In contrast, European majors such as BP (NYSE:BP) and TotalEnergies (NYSE:TTE) have invested in the green transition at a greater pace than Exxon and Chevron. But RBC believes European companies will inevitably become more active in the fossil fuels space.
BP Spin-Off Possibility
BPX“In order to allow for US-centric acquisition currency, we think BP may look to consider separately listing its BPX segment in the coming years, creating a platform for growth and allowing for the entity to be a consolidator in its chosen basins,” he said.
He added: “Both Super-Majors in the US are in the process of acquiring companies to the tune of $60bn each, and thus naturally, we expect both to have elevated disposals going forwards as they look to high-grade their portfolios.”

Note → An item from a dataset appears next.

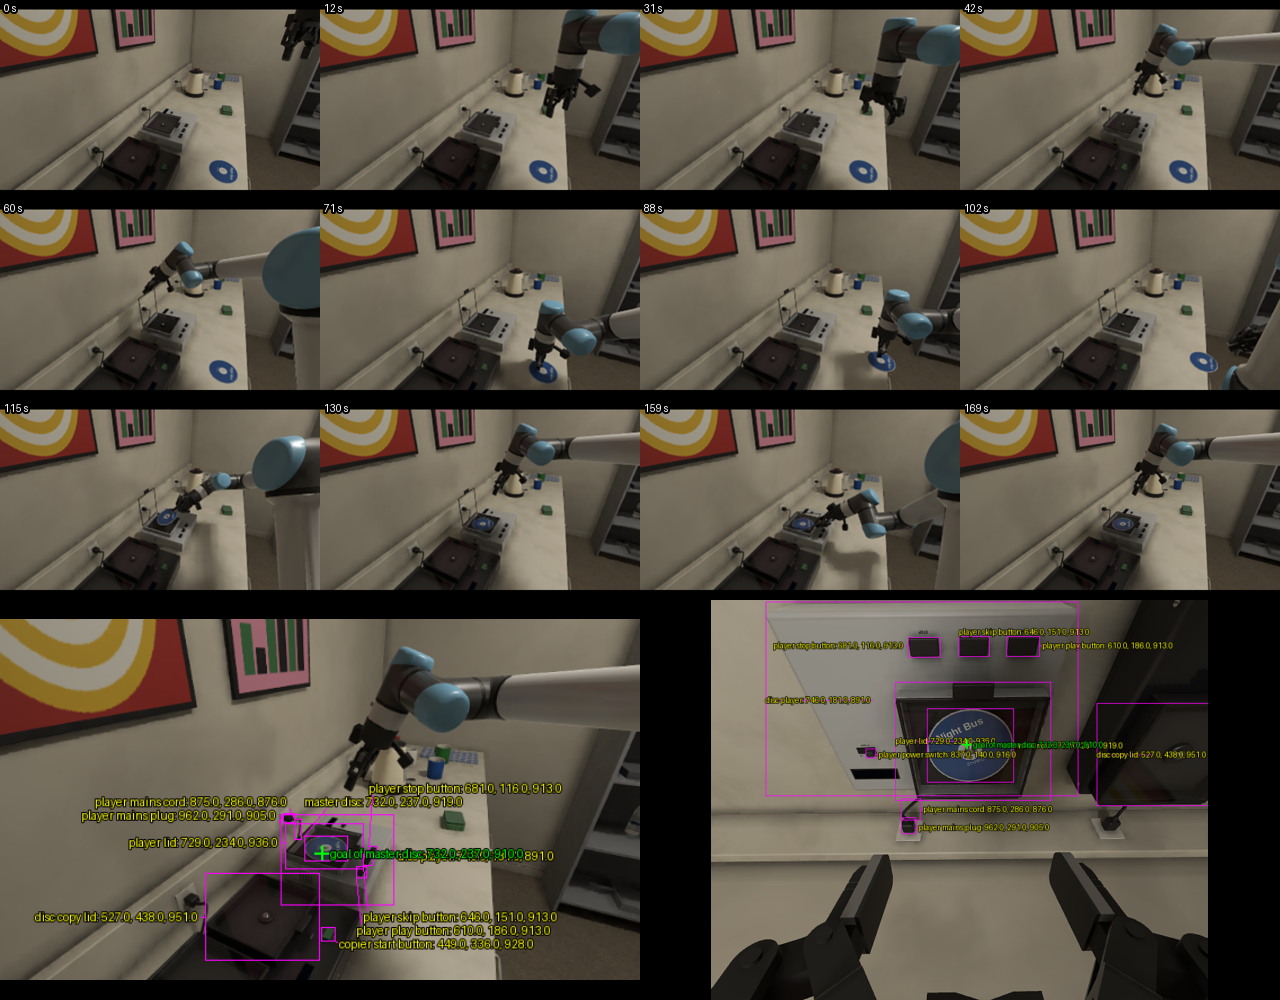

For Shell (NYSE:SHEL), RBC expects the U.K.’s largest oil and gas company to focus its M&A strategy on Canada, where it already has a significant footprint.
“Shell may look to grow its Canadian gas footprint in order to have greater integration through the value chain for its liquified natural gas (LNG) business,” Borkhataria said.
To date, U.S. upstream M&A has totaled $181 billion — higher than the five-year average of $153 billion.